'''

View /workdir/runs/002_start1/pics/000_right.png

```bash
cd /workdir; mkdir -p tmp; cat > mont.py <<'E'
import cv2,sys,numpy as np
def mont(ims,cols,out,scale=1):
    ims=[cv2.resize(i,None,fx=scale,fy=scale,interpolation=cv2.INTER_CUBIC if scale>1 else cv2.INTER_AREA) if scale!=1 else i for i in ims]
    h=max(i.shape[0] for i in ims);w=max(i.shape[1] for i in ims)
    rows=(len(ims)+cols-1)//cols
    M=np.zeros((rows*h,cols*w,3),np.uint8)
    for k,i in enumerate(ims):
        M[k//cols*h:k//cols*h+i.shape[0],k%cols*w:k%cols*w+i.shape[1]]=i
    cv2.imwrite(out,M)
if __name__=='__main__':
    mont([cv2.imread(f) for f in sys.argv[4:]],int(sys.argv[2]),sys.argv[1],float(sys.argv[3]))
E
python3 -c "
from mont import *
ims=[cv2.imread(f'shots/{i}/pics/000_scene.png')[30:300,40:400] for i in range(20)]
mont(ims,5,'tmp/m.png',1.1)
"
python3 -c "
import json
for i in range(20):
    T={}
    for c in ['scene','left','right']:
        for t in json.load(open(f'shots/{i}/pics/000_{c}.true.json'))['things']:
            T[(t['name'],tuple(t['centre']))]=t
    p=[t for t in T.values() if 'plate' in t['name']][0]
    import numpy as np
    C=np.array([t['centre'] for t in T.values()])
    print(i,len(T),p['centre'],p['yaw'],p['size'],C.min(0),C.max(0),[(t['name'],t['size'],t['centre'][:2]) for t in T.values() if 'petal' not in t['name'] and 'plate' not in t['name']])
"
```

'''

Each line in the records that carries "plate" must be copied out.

    p=[t for t in T.values() if 'plate' in t['name']][0]
    print(i,len(T),p['centre'],p['yaw'],p['size'],C.min(0),C.max(0),[(t['name'],t['size'],t['centre'][:2]) for t in T.values() if 'petal' not in t['name'] and 'plate' not in t['name']])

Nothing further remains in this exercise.